Soja: Sem ser constantes, chuvas em MT podem se unir às altas temperaturas e causar abortamento de flores
Os sons da safra 2023/24 de soja de Mato Grosso, maior estado produtor da oleaginosa no Brasil, ainda são confusos e difíceis de definir. Os relatos que chegam variam agora entre o alívio da chuva caindo lá fora com o ainda angustiante farfalhar das folhas secas onde a água não chegou. Assim, este pós feriado para os produtores mato-grossenses tem sido assim: irregular. Mais uma vez. Mais um dia. As precipitações chegaram sim a Mato Grosso, mas não, elas não vieram bem distribuídas ou em volumes abundantes. E acima de tudo, vieram com atraso.
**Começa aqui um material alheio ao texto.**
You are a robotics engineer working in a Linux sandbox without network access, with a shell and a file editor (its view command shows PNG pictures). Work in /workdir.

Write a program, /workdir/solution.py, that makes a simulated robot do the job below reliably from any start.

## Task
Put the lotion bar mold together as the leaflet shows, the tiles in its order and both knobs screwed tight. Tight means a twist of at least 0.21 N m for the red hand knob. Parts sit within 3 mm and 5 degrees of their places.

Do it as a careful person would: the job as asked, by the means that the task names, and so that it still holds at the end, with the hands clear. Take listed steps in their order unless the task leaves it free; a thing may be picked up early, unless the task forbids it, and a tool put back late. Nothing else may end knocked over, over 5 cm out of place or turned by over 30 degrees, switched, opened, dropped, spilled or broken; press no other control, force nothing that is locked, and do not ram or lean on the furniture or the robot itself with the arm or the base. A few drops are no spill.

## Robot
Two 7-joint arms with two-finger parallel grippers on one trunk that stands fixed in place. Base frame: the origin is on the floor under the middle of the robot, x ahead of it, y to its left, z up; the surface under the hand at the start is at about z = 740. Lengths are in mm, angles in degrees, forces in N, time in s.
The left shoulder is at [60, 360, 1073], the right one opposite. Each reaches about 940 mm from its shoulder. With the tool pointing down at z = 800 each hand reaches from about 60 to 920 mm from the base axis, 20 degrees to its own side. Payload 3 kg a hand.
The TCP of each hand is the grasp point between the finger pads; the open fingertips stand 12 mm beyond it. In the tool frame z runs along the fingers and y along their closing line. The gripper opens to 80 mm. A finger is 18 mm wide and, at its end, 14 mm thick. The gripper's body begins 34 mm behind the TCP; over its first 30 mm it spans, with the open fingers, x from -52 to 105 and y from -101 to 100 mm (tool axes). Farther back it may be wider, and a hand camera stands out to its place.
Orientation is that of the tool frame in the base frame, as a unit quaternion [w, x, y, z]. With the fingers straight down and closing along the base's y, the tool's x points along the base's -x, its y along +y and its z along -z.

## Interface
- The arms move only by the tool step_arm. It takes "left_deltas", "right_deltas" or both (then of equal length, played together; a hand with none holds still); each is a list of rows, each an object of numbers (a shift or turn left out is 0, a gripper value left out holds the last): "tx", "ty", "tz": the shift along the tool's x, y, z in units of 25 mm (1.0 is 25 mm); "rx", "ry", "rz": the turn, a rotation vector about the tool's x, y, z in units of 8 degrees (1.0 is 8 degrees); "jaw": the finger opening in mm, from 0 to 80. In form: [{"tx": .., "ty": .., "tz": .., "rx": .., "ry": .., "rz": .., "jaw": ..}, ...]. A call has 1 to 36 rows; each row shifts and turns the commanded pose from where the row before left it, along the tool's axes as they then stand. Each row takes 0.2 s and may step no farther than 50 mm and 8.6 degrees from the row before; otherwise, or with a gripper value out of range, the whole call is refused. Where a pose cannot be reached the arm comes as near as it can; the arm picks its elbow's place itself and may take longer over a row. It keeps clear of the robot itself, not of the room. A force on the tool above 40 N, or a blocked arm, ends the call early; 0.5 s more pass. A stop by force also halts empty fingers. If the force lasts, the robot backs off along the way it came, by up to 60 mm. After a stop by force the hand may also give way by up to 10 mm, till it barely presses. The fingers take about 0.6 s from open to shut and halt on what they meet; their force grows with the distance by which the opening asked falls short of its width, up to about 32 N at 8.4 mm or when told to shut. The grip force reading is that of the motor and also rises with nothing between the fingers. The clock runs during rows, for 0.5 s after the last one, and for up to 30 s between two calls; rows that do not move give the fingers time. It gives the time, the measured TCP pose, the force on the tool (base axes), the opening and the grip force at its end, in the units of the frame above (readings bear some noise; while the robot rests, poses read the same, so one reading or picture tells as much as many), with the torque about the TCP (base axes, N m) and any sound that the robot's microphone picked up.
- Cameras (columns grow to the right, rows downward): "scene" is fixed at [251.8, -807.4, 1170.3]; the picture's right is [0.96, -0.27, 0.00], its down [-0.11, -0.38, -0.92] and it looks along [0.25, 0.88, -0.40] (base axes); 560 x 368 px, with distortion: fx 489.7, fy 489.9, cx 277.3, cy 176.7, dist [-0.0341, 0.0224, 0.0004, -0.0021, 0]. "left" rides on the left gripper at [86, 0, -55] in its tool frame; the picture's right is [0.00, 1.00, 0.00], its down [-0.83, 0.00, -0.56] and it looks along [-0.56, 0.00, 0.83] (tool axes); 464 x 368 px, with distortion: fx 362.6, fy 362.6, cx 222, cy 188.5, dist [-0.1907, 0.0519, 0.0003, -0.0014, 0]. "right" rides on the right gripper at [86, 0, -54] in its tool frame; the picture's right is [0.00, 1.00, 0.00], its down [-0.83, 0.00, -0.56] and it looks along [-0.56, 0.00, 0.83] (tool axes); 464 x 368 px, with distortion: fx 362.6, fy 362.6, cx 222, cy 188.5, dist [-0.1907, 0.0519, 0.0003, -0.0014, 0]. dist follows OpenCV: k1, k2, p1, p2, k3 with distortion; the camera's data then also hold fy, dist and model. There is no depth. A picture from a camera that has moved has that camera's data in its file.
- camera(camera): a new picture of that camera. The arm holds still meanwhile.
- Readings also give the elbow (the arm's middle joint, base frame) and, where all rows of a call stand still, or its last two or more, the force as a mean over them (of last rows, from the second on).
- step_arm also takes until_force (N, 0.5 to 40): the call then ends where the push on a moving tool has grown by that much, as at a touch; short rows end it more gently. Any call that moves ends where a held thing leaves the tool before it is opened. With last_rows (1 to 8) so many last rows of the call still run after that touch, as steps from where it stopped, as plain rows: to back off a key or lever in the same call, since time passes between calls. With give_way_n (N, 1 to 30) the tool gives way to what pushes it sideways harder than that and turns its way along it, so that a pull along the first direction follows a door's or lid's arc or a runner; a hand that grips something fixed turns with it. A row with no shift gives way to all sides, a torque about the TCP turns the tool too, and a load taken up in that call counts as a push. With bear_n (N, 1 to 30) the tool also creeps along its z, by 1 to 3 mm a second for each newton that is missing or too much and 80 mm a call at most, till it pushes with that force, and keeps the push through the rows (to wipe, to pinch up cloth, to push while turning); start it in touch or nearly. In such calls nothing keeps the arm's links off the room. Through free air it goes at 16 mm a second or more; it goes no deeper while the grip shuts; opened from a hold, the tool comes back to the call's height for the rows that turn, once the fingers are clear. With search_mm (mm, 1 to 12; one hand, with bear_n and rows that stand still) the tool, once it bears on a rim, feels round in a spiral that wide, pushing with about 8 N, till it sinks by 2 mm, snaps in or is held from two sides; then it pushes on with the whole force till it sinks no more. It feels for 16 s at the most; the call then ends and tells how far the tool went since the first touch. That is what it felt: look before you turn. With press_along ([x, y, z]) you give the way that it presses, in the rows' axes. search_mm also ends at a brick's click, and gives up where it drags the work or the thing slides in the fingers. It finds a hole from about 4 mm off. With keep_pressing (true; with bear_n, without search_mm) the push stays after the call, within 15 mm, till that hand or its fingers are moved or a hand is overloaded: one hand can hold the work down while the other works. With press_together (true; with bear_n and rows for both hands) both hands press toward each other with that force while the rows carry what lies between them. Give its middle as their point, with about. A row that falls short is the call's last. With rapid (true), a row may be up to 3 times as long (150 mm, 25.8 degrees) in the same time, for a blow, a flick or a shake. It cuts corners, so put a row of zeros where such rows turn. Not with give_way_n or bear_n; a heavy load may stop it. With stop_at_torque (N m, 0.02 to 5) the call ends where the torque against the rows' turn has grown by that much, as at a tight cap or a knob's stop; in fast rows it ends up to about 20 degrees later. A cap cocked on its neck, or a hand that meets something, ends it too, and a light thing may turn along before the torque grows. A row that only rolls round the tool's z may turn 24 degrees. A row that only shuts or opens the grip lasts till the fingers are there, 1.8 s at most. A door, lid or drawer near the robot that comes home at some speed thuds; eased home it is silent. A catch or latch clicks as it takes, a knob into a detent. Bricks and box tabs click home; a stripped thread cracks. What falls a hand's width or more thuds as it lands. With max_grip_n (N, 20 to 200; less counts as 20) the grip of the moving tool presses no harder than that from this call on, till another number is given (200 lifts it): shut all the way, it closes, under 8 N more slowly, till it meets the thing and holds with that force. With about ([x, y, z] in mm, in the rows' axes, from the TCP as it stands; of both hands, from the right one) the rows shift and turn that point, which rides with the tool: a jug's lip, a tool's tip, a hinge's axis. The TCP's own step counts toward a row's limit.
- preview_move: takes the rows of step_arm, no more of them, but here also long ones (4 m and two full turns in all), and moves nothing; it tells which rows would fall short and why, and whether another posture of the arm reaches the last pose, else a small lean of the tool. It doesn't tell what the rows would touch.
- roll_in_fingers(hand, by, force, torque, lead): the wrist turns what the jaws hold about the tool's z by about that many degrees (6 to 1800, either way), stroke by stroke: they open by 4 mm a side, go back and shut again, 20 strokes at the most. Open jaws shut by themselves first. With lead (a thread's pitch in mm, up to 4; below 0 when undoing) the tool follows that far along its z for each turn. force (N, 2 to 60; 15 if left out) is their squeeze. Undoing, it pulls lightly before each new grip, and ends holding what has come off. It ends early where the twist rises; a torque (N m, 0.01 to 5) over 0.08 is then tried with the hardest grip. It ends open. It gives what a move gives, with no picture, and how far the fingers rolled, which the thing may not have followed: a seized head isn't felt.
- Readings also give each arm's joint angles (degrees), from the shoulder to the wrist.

"Muitas lavouras chegaram ao ponto de 'murcha', não em 'murcha permanente', mas já afetando um pouco mais a produtividade além das perdas das plântulas, dos indivíduos, da população", explica o professor Rogério Coimbra, da UFMT - Sinop/MT. "Mas, muitos campos já estão em florescimento. Asssim, meu medo é que com as altas temperaturas e as chuvas aconteça o abortamento de flores, porque a intenção da planta é perpetuar a espécie, não é produzir muito. Então, quando ela se sente ameaçada por esse tipo de stress térmico, que afeta sua fisiologia, ela acaba dispensando muitas flores, para deixar poucas e fazer poucos e bons indivíduos, e isso vai acarretar diretamente em redução de produtividade".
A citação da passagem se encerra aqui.